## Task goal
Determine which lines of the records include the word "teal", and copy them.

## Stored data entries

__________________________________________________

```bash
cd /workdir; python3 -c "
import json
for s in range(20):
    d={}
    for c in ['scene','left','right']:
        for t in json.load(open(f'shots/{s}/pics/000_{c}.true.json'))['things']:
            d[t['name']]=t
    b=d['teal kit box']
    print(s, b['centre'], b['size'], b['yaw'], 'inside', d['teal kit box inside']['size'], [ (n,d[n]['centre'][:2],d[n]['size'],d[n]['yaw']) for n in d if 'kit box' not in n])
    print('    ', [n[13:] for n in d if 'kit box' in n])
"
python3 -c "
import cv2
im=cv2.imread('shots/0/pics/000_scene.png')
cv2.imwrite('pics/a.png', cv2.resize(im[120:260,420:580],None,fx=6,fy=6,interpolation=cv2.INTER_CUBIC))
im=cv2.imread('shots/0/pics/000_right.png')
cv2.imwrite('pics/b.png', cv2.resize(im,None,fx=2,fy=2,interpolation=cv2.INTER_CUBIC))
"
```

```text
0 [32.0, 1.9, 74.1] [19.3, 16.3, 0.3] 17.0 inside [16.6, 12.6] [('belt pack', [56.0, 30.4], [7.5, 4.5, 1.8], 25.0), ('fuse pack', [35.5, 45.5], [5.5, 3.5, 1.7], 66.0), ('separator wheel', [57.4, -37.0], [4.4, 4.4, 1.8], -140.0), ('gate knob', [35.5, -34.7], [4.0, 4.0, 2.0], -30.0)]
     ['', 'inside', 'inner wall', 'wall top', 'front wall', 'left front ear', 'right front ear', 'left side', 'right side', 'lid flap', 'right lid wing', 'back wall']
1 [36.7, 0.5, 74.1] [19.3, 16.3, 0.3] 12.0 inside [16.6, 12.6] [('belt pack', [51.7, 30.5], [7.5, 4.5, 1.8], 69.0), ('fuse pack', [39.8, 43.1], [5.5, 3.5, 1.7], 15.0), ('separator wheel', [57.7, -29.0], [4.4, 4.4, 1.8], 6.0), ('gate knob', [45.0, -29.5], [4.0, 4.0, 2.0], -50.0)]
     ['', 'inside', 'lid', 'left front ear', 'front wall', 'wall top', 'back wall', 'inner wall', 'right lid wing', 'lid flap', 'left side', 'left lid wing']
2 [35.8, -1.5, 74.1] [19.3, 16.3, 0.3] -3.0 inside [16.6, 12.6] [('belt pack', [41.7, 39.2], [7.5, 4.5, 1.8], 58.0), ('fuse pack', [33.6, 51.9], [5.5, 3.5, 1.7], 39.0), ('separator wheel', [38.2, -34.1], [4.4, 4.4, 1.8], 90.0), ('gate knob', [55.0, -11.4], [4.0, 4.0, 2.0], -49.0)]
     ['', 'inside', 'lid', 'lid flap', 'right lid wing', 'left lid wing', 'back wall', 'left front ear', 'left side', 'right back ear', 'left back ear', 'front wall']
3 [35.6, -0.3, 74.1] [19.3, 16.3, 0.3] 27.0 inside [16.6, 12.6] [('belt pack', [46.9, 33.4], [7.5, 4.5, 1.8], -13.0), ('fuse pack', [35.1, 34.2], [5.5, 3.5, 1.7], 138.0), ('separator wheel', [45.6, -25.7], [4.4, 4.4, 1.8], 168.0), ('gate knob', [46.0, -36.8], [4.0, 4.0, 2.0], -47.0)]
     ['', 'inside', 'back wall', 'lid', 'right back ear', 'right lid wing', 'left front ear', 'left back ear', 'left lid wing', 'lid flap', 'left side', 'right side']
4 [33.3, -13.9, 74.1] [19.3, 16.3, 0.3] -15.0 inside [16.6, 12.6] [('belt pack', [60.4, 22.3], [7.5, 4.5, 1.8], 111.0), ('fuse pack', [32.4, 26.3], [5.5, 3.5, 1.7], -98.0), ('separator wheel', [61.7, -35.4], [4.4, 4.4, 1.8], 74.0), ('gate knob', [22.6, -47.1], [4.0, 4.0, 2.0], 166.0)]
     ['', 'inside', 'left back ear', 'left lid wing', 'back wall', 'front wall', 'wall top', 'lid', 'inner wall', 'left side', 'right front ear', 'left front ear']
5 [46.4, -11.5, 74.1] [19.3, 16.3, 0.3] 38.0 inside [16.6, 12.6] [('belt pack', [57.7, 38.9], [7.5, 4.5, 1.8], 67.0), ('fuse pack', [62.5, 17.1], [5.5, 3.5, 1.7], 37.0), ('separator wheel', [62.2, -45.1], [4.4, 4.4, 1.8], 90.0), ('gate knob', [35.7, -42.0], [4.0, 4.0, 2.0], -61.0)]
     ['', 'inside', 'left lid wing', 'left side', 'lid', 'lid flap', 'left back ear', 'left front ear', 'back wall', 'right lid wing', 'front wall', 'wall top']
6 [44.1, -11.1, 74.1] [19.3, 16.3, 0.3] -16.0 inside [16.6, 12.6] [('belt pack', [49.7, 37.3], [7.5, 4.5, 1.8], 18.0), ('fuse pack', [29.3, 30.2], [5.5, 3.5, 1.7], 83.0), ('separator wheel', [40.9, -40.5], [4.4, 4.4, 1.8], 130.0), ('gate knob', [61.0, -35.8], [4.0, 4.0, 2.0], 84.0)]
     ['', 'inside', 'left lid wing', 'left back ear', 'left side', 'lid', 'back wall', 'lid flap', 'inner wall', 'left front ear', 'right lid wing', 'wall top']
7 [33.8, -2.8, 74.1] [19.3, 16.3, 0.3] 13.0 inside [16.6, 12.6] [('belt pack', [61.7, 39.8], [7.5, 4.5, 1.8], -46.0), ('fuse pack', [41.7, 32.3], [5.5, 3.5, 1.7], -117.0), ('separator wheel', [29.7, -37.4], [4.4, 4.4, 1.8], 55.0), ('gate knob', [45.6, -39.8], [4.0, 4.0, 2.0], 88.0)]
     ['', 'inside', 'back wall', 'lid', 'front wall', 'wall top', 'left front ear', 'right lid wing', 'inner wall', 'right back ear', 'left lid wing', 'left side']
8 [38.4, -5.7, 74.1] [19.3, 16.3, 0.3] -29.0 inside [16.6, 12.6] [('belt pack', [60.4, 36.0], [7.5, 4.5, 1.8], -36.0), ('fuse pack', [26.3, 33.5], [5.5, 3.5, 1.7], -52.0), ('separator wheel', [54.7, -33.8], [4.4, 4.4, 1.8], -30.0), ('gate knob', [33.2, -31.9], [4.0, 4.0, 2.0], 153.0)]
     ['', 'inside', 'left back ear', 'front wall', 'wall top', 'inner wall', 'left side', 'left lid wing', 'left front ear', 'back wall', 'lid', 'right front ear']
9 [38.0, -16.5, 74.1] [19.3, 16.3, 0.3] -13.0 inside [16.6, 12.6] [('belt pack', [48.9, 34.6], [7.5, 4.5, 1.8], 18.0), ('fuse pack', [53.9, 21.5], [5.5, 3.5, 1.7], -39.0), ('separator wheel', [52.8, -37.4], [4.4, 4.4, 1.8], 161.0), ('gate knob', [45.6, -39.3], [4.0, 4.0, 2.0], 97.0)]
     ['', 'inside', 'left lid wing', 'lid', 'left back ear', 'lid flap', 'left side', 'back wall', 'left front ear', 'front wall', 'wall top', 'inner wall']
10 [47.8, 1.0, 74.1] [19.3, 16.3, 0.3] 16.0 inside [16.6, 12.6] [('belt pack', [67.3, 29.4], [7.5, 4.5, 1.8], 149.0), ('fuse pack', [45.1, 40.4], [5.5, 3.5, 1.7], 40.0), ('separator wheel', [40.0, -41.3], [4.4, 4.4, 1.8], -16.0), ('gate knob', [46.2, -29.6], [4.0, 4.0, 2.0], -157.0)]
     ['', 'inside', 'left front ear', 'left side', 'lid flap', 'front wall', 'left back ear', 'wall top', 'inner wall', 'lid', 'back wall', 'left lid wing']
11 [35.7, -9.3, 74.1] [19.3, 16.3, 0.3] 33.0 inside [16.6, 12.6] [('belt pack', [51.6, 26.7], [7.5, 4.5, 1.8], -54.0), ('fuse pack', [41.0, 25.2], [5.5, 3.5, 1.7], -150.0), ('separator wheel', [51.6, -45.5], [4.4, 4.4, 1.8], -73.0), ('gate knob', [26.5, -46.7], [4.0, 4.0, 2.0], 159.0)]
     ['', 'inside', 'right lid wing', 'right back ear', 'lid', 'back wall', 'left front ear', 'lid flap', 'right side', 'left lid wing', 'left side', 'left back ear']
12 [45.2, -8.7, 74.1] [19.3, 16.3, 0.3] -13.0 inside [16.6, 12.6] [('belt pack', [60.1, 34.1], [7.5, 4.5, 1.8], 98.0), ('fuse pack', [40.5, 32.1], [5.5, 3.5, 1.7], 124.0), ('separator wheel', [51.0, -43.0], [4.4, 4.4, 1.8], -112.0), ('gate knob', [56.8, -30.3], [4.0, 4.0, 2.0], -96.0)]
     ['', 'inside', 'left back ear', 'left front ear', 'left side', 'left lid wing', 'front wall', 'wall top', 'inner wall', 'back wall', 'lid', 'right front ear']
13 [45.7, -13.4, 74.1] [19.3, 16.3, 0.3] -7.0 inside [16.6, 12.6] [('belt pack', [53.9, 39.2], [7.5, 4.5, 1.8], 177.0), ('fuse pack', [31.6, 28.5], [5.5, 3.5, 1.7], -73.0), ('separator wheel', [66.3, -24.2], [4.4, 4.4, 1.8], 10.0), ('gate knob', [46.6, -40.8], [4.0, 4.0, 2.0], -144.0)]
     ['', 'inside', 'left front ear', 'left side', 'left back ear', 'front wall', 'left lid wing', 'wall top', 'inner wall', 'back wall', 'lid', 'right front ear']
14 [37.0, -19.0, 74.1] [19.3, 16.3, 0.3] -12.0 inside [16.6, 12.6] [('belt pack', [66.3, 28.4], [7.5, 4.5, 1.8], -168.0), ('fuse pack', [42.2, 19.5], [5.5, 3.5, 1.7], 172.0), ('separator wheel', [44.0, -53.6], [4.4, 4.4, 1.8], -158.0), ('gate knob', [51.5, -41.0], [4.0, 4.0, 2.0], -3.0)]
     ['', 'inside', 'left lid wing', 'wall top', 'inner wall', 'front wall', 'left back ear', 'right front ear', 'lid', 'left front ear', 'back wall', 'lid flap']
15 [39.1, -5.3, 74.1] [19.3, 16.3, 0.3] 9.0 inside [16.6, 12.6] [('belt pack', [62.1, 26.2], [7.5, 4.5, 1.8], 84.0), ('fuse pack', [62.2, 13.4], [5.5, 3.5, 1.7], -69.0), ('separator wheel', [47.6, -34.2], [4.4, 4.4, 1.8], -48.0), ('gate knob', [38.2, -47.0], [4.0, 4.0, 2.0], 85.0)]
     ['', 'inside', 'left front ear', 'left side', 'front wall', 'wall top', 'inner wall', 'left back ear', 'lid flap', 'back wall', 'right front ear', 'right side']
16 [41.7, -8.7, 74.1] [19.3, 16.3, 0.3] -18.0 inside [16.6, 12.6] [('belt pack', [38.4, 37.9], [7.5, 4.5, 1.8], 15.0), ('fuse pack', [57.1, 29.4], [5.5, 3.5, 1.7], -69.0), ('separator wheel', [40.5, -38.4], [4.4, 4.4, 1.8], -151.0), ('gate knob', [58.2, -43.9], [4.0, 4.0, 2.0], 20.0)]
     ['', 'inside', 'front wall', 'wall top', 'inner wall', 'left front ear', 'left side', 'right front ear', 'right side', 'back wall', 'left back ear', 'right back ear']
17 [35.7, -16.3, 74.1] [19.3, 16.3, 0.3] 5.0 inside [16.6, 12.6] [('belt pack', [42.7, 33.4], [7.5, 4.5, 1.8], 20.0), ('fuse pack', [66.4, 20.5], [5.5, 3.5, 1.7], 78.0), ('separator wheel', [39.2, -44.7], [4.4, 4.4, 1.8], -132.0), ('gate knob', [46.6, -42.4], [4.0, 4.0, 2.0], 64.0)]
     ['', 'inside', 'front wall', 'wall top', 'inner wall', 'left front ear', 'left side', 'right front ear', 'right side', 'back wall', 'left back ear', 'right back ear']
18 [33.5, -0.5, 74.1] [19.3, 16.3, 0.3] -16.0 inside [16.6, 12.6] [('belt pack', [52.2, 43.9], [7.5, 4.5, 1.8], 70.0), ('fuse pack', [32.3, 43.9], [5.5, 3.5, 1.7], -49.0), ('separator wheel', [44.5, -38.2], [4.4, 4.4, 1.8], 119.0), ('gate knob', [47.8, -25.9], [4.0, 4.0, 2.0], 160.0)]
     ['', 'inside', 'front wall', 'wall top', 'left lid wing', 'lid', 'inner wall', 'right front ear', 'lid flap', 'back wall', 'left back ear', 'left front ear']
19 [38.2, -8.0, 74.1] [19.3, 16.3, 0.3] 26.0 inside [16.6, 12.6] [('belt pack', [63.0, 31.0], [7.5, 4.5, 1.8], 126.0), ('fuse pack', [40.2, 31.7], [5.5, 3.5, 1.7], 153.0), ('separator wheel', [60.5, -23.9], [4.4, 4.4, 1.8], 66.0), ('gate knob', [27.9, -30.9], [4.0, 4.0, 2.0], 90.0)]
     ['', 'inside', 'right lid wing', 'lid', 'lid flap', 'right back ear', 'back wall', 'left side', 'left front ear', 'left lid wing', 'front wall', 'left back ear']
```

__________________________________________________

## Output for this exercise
    b=d['teal kit box']
    print(s, b['centre'], b['size'], b['yaw'], 'inside', d['teal kit box inside']['size'], [ (n,d[n]['centre'][:2],d[n]['size'],d[n]['yaw']) for n in d if 'kit box' not in n])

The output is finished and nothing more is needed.